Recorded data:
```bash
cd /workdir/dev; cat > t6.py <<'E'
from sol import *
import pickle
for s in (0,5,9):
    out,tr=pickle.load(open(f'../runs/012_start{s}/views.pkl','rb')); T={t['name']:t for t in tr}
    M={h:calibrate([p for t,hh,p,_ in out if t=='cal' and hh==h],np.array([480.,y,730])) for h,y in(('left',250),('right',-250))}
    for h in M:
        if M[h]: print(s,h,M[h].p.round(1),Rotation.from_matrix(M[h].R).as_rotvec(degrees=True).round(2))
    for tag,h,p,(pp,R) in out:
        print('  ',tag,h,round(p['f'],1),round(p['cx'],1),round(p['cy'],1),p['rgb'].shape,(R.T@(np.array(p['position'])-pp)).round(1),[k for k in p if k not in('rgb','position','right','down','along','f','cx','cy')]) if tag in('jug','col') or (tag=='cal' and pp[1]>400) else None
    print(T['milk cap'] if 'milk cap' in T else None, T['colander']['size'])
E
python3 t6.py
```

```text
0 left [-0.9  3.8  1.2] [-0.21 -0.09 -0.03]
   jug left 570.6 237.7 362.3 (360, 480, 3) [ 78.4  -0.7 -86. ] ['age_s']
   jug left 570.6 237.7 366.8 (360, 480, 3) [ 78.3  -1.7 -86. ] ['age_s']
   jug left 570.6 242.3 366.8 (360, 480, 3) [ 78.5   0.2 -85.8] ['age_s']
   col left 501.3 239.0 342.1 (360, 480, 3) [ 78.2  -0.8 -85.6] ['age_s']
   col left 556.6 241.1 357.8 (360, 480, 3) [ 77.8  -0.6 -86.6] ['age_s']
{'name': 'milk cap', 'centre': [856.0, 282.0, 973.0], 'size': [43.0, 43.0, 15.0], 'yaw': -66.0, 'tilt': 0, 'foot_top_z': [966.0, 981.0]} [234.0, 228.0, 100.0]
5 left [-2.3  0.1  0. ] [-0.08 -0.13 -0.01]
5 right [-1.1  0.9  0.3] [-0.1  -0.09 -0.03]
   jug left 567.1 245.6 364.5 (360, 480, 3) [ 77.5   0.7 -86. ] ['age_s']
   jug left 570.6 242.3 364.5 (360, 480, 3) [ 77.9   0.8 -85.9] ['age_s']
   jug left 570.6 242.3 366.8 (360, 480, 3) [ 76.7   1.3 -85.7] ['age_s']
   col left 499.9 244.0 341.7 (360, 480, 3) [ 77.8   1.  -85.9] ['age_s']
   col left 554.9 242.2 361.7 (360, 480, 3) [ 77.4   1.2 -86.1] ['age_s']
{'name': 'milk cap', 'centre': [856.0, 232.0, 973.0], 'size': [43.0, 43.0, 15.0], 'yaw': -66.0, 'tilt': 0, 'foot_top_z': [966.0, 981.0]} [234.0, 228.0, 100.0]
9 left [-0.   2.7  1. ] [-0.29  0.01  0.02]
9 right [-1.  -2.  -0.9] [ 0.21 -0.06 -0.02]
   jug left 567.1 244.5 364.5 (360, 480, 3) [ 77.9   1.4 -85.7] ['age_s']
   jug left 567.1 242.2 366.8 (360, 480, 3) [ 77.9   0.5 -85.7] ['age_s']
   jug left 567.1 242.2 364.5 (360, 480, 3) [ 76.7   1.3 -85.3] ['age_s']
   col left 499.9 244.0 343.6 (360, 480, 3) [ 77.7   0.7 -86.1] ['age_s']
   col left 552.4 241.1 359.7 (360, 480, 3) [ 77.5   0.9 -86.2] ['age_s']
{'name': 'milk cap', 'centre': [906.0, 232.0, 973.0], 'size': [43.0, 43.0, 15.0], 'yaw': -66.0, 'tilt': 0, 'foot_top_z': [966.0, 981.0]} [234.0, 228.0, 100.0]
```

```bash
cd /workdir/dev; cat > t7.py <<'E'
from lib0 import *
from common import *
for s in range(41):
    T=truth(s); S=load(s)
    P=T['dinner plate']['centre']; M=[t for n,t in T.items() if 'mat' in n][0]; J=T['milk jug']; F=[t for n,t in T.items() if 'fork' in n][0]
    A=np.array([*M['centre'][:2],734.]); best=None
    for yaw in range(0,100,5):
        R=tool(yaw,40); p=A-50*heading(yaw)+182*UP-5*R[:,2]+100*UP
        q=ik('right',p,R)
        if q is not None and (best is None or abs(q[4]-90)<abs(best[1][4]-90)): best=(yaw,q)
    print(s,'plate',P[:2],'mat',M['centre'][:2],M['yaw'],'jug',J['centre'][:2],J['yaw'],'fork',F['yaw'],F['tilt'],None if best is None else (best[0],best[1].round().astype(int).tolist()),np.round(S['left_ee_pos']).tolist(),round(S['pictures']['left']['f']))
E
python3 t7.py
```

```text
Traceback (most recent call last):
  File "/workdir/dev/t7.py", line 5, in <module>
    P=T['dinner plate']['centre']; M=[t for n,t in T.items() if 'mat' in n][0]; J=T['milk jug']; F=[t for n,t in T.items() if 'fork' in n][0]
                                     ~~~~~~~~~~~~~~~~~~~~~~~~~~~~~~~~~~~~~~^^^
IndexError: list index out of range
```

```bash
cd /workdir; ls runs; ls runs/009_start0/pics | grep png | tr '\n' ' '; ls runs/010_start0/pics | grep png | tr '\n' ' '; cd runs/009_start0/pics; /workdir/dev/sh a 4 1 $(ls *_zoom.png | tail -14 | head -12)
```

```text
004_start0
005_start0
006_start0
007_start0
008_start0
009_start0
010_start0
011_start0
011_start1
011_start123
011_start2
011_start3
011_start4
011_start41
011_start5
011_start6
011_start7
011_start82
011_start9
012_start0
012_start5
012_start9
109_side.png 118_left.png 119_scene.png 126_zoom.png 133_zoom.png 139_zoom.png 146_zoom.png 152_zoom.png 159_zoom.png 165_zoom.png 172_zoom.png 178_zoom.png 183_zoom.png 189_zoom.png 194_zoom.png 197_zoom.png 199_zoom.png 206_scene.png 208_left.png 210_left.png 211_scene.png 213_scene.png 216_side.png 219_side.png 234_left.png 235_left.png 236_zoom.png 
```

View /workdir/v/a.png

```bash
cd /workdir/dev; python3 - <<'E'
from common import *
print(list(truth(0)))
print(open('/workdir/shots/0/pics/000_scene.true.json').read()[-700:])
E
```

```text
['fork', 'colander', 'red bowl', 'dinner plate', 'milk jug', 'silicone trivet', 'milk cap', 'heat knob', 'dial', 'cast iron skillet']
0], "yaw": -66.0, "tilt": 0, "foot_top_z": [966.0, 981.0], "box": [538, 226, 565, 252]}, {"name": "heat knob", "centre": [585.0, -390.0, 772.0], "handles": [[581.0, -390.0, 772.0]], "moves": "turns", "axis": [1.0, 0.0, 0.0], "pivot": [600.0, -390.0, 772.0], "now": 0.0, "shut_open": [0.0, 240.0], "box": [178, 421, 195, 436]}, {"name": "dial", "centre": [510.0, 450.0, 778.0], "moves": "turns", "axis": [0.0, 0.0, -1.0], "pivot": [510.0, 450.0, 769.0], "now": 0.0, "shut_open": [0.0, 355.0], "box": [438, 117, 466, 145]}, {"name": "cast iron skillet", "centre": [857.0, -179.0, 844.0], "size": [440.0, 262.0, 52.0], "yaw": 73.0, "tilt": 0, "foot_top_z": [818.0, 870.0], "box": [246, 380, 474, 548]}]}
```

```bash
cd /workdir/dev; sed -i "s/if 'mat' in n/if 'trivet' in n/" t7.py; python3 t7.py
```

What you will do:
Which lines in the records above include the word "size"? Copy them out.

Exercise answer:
    print(T['milk cap'] if 'milk cap' in T else None, T['colander']['size'])
{'name': 'milk cap', 'centre': [856.0, 282.0, 973.0], 'size': [43.0, 43.0, 15.0], 'yaw': -66.0, 'tilt': 0, 'foot_top_z': [966.0, 981.0]} [234.0, 228.0, 100.0]
{'name': 'milk cap', 'centre': [856.0, 232.0, 973.0], 'size': [43.0, 43.0, 15.0], 'yaw': -66.0, 'tilt': 0, 'foot_top_z': [966.0, 981.0]} [234.0, 228.0, 100.0]
{'name': 'milk cap', 'centre': [906.0, 232.0, 973.0], 'size': [43.0, 43.0, 15.0], 'yaw': -66.0, 'tilt': 0, 'foot_top_z': [966.0, 981.0]} [234.0, 228.0, 100.0]
0], "yaw": -66.0, "tilt": 0, "foot_top_z": [966.0, 981.0], "box": [538, 226, 565, 252]}, {"name": "heat knob", "centre": [585.0, -390.0, 772.0], "handles": [[581.0, -390.0, 772.0]], "moves": "turns", "axis": [1.0, 0.0, 0.0], "pivot": [600.0, -390.0, 772.0], "now": 0.0, "shut_open": [0.0, 240.0], "box": [178, 421, 195, 436]}, {"name": "dial", "centre": [510.0, 450.0, 778.0], "moves": "turns", "axis": [0.0, 0.0, -1.0], "pivot": [510.0, 450.0, 769.0], "now": 0.0, "shut_open": [0.0, 355.0], "box": [438, 117, 466, 145]}, {"name": "cast iron skillet", "centre": [857.0, -179.0, 844.0], "size": [440.0, 262.0, 52.0], "yaw": 73.0, "tilt": 0, "foot_top_z": [818.0, 870.0], "box": [246, 380, 474, 548]}]}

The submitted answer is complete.